After 18 months of local recession and almost a year of global economic turmoil many commentators and analysts are now suggesting we are on the road to recovery.
Sharemarkets have rallied, dairy prices have lifted, local house prices have stabilised and the IMF has revised its forecast for global growth for 2010 upwards from 1.9% to 2.5%.
These signs are positive and are in line with what the Government has been saying for quite some time - that we will see the early signs of a recovery in the latter part of this year.
But regardless of exactly when the recovery begins, it won't be cause for immediate celebration.
Earlier this month, I spoke to several financial analysts and investors in Japan and the United States.
While they were of the view that the worst was over, few were confident of a sustained global economic pickup any time soon.
Clearly, as the storm clouds lift, there is a remaining threat of showers and the potential for headwinds.
Locally, the first reason to temper celebrations is unemployment.
For ordinary New Zealanders, the most important measure of a recession is not GDP growth, but whether they have a job.
Unfortunately unemployment, which tends to lag behind other economic indicators, will continue rising, probably well into next year.
The Government is concerned about the loss of any job - it has a profound effect on workers and their families.
That is why we have put in place a rolling maul of initiatives.
Otago is benefiting from many of these.
About 200 homes have been retro-fitted in the first eight weeks of the Government's home-insulation scheme and hundreds more will be done in the coming months.
In addition, the Government will spend almost $300 million on transport projects in Otago over the next three years.
These initiatives are supporting jobs and cushioning the region from the worst effects of the recession.
The second reason to exercise caution about recent positive news - one that will have a huge impact on the future living standards of New Zealanders - is the shape of the recovery.
We are clear about the kind of recovery we want: one driven by increased productivity, business investment and exports; that creates sustainable jobs and starts narrowing the income gap with our trading partners.
We don't want a repeat of the unbalanced growth we saw in recent years.
That lopsided growth, built on borrowing and spending, left us with a bad hangover - a mountain of debt and large numbers of unsustainable jobs.
A return to that kind of growth could ultimately lead us back to exactly where we are now.
These two issues - jobs and growth - are at the heart of the Government's economic programme.
But before I outline that, it is worth taking a closer look at the causes of the current recession.
Looking back at the data, our economy started to get out of kilter around 2003-04 - and it has since got progressively worse.
The imbalances in our economy are laid bare by two worrying indicators.

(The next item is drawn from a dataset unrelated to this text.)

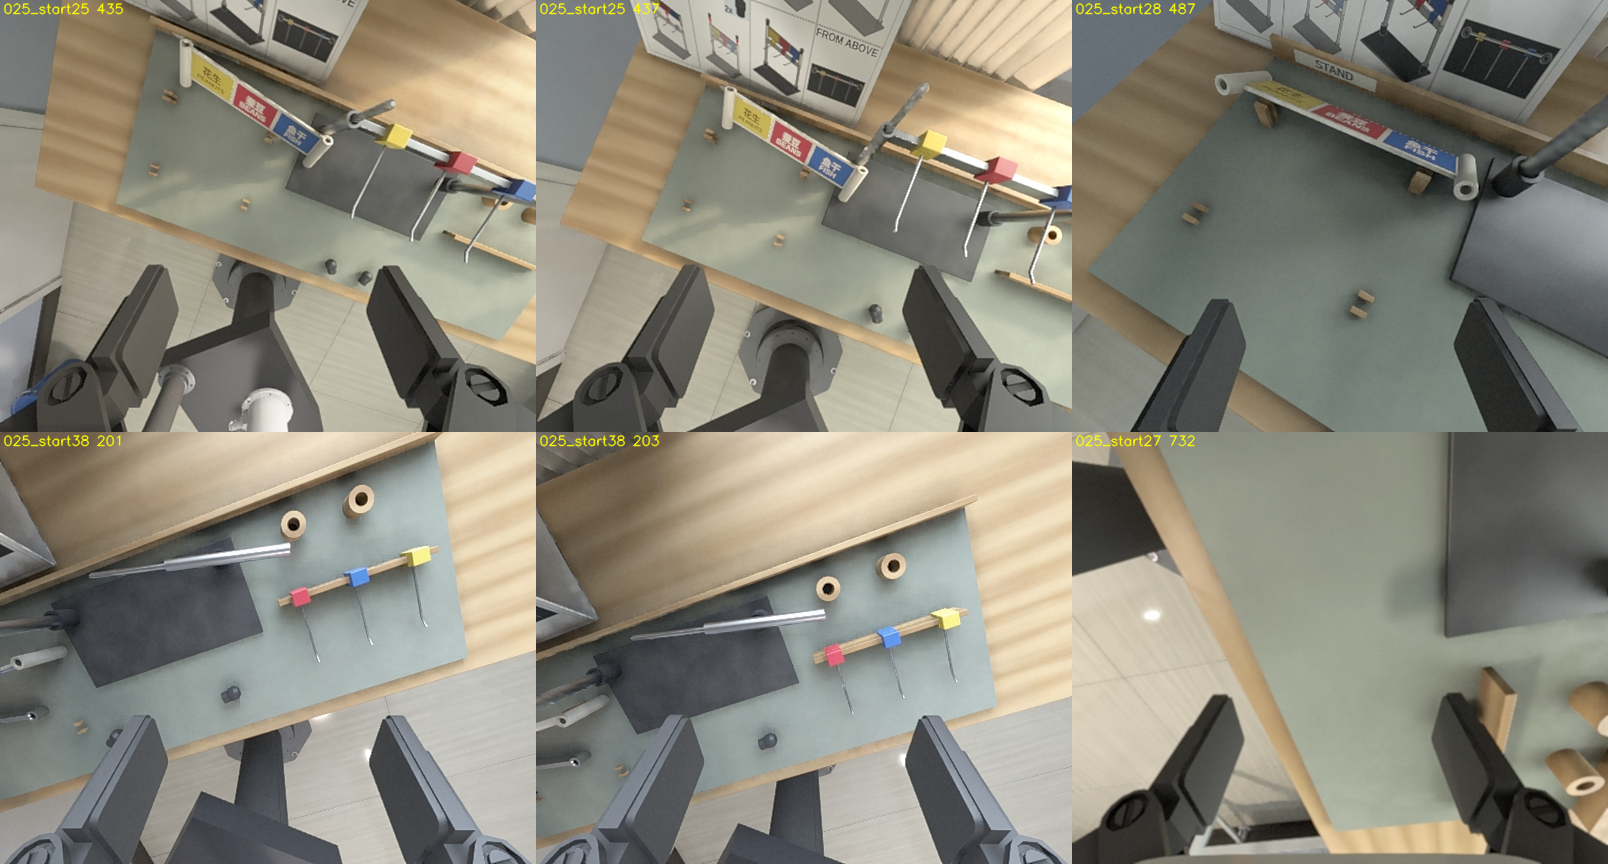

First, the tradeables sector - that's exporters or industries competing with imports - has actually been in recession for five years, contracting about 10%.
And, even more staggering, there have been almost no net jobs created in the tradeables side of the economy for the past 10 years.
This is highly relevant to Otago, which depends in large part on primary industry and tourism - both part of the tradeables sector.
By contrast, the non-tradeables sector - domestic industries not competing with exports, including the Government - has grown by 15% in the past five years.
The second symptom of our unbalanced growth is the red ink in the Government's accounts - the result of falling revenue and fast-rising spending put in place by the previous government.
That has led to larger projected deficits than New Zealand faced in the early 1990s - deficits that will take about 10 years to wind back.
In this context, the start of a recovery is positive, but clearly there is still a lot of hard work to do if we want to return to high levels of balanced growth in future years.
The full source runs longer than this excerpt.